Mais les Européens sont pour l’instant restés de marbre face aux forfanteries de M. Johnson. Lorsqu’il annonce «d’énormes progrès» sur la manière de traiter le problème de la frontière nord-irlandaise et se compare à Hulk, un super-héros, pour libérer son pays des entraves européennes, ils répondent «attendre» des propositions concrètes et se disent «peu optimistes» sur les chances d’un divorce arrangé le 31 octobre.
«L’Europe ne perd jamais patience», a assuré Jean-Claude Juncker à son arrivée à Luxembourg.
Malgré les dispositions prises par le parlement britannique, hostile à un Brexit sans accord, Boris Johnson «a redit qu’il ne demanderait pas un report et retirerait le Royaume-Uni de l’UE le 31 octobre», souligne Downing Street.
Lundi matin à Bruxelles, où se tenait une réunion des ministres des Affaires européennes – sans représentation du Royaume-Uni -, le chef de la diplomatie belge Didier Reynders a suggéré que Boris Johnson «apporte quelques idées».
«Si Boris Johnson ne vient pas avec quelque chose de nouveau pour sa rencontre avec Juncker, alors, honnêtement, il n’y a plus besoin pour nous de discuter et il y aura un Brexit dur», a averti son homologue autrichien Alexander Schallenberg.
Il n’y a «rien de bien tangible jusqu’à présent», a confié à l’AFP un diplomate européen de haut rang, commentant les dernières réunions entre le conseiller de Boris Johnson, David Frost, et l’équipe de Michel Barnier à Bruxelles.

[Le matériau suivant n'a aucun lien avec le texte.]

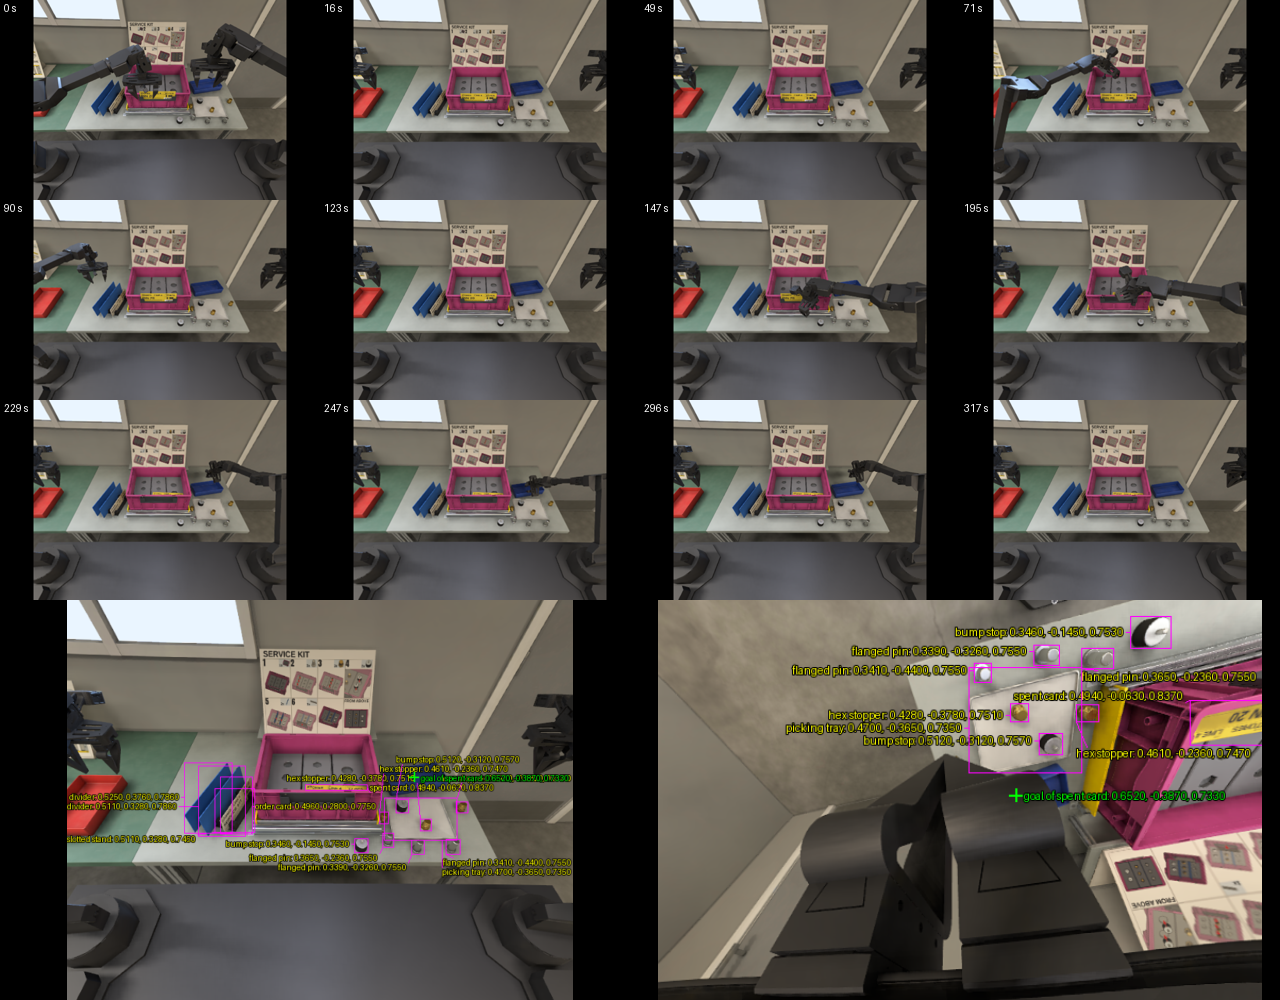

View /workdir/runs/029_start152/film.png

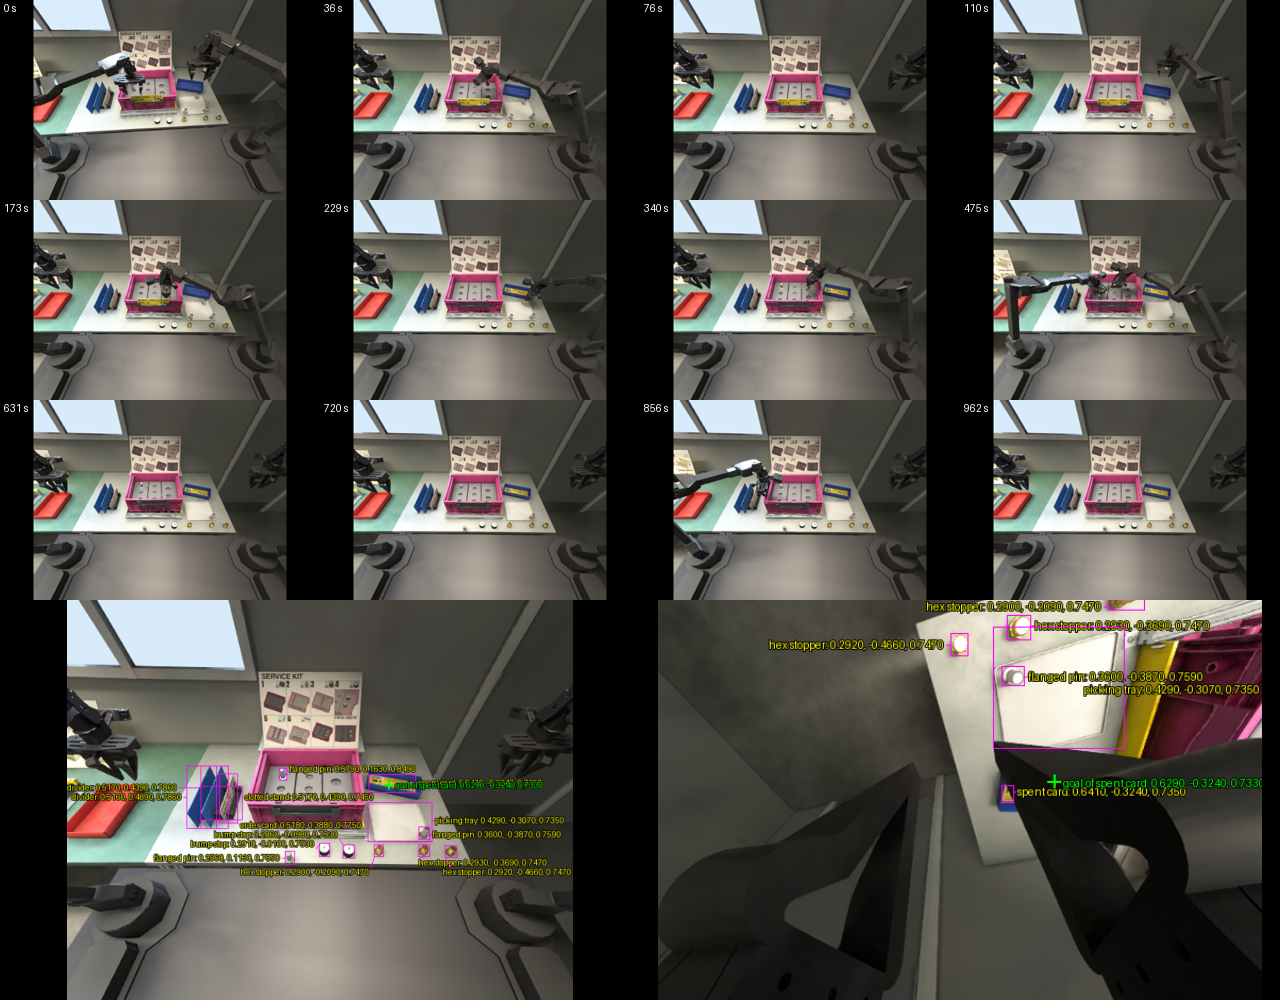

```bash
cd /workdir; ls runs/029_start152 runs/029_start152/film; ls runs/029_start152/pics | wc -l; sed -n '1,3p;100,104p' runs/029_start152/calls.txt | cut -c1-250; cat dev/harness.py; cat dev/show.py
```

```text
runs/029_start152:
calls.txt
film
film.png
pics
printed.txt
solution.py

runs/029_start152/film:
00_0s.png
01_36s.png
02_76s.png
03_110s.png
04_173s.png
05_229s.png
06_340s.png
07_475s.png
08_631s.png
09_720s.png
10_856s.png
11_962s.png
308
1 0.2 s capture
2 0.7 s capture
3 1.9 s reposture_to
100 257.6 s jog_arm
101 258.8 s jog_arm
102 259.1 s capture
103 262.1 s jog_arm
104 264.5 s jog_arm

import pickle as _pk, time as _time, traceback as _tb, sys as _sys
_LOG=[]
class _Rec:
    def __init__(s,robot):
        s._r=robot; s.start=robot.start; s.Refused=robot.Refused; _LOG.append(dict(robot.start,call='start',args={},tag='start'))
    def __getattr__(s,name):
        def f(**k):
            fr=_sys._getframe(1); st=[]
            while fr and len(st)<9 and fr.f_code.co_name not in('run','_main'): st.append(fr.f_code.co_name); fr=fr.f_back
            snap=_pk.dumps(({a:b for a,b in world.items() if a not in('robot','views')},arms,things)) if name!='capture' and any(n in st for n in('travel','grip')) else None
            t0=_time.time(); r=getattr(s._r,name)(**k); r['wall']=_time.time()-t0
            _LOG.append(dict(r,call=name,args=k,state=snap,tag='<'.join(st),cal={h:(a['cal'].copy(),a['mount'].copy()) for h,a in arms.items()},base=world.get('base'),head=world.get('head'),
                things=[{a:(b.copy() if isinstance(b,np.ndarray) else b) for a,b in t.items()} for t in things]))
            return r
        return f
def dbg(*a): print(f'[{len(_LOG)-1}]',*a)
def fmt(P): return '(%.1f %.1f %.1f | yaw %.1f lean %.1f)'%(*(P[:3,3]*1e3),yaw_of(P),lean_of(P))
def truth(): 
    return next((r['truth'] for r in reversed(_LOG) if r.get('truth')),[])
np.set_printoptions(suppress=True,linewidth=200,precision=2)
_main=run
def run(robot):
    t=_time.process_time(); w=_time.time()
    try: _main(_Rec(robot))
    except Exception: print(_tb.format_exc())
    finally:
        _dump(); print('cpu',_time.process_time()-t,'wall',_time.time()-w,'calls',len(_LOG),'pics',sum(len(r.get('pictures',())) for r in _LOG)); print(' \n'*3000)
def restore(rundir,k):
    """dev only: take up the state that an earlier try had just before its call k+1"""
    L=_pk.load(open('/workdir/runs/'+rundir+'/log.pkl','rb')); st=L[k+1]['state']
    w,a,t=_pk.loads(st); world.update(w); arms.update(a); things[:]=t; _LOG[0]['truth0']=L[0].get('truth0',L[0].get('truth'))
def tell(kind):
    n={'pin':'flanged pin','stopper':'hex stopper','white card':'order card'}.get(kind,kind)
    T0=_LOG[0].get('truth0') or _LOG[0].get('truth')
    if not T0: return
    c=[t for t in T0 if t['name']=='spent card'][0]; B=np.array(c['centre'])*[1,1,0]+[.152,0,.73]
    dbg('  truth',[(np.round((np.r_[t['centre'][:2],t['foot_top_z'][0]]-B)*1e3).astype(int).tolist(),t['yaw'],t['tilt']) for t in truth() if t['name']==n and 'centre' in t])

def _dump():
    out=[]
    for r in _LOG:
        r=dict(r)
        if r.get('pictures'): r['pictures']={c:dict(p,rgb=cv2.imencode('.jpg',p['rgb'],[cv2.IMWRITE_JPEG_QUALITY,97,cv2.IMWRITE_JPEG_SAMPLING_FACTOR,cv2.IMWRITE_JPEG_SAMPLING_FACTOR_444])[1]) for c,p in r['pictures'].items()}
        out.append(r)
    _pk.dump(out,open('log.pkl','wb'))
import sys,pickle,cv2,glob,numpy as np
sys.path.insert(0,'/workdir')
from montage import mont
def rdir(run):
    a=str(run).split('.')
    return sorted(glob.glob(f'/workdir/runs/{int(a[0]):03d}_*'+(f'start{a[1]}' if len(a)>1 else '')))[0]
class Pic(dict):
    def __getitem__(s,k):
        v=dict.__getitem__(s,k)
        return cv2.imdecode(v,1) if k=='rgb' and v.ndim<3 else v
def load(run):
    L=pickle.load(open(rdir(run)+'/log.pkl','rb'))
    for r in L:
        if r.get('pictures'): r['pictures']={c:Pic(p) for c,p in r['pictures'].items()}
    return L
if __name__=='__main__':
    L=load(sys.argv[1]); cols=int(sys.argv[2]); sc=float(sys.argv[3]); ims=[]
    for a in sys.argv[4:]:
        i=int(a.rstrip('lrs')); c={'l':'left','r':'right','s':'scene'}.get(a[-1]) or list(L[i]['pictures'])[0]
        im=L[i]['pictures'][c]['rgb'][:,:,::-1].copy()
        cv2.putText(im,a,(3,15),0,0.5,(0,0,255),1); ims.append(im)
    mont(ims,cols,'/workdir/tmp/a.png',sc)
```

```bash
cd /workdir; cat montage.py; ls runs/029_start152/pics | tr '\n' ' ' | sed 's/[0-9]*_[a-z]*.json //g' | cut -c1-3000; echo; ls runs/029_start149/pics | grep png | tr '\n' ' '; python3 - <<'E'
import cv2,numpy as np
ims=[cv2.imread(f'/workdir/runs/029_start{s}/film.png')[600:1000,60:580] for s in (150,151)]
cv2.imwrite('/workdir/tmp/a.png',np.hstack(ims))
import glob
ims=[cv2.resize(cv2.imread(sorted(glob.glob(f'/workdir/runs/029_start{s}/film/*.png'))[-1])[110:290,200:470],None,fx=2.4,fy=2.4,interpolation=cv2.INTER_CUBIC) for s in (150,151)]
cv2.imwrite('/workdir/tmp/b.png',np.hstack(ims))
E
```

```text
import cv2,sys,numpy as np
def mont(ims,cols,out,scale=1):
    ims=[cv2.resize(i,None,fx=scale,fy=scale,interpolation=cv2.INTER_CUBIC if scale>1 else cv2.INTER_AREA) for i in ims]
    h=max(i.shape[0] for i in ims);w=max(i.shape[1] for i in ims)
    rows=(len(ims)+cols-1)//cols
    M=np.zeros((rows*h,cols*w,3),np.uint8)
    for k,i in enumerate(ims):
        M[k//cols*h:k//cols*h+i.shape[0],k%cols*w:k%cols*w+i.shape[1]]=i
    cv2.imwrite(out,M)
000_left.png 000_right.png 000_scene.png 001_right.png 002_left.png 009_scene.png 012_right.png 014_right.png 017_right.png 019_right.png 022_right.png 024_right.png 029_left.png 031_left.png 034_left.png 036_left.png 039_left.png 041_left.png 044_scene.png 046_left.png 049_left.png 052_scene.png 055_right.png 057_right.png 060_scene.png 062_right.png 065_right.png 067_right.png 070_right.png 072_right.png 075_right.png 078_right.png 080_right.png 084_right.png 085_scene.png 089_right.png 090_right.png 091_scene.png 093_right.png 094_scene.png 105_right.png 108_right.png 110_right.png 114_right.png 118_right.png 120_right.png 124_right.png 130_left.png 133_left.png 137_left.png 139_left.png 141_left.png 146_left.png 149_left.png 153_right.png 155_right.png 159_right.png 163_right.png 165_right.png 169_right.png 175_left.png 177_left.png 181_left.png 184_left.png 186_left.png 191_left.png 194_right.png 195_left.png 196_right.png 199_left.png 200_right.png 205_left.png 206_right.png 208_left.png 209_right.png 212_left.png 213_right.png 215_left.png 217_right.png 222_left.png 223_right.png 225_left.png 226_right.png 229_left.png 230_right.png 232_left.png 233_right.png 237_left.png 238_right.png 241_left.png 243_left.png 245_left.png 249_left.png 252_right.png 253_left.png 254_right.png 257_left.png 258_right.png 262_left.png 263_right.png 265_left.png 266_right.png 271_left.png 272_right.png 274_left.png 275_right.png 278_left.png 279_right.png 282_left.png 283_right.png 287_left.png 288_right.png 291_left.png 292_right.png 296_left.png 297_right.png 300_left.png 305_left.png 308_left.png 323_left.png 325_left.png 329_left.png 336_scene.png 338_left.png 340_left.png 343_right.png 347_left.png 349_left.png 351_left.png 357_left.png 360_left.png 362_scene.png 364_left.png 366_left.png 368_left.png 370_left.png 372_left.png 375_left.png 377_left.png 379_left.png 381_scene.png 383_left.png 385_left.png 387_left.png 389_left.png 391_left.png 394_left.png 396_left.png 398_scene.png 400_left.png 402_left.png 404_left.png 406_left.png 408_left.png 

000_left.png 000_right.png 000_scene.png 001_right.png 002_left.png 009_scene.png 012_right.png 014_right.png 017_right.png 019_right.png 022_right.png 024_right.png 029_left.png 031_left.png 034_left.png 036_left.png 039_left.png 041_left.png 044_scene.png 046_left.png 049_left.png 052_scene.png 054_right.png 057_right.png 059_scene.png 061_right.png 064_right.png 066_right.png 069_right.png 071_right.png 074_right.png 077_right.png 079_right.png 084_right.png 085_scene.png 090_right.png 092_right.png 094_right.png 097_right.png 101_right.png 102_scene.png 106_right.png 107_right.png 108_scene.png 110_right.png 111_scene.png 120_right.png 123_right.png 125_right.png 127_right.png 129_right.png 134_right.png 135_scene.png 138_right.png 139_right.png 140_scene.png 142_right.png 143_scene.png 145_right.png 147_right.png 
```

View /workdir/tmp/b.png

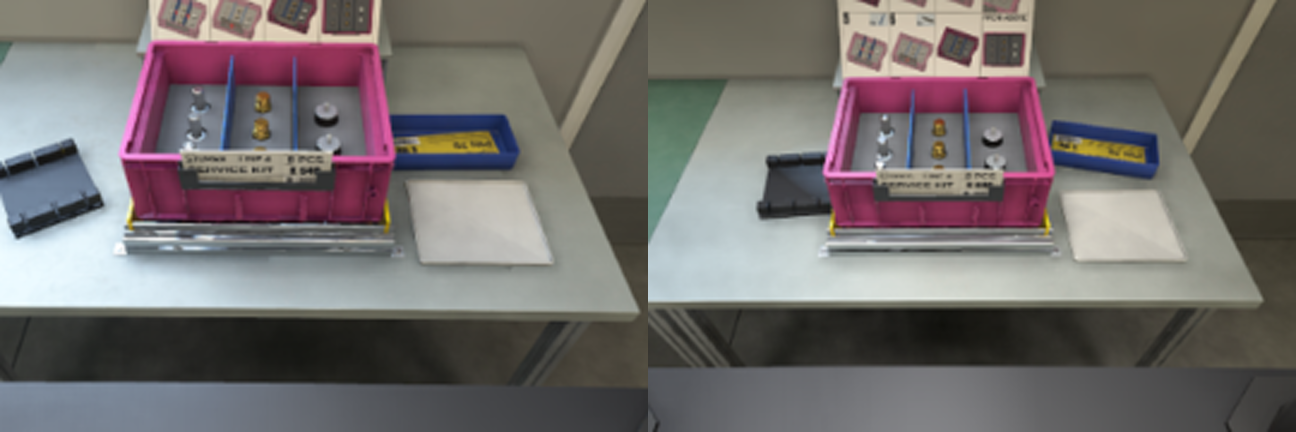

La perspective d’un divorce sans accord est redoutée par les patrons européens: «un désastre», selon Markus Beyrer, directeur général de Business Europe.
Le Parlement européen, qui devra approuver un éventuel accord avec Londres, a de son côté haussé le ton. Il votera mercredi une résolution très sévère dans laquelle il exige une clause de sauvegarde (le «backstop») pour empêcher le retour d’une frontière physique entre l’Irlande et la province britannique d’Irlande du Nord, ce que Boris Johnson refuse.
Le président du Parlement européen David Sassoli a prévenu que l’assemblée ne donnerait pas son feu vert si les obligations prévues dans l’accord de retrait sur ses engagements financiers, le droit des citoyens et l’Irlande n’étaient pas respectées.
La solution serait de limiter la clause de sauvegarde à l’Irlande du Nord, a rappelé le président du Parlement. Cette région resterait territoire douanier de l’UE et deviendrait la frontière avec le reste du Royaume-Uni (Angleterre, Ecosse et pays de Galles), une solution pour l’instant rejetée par les Britanniques car elle ouvre la porte à une réunification de l’Irlande.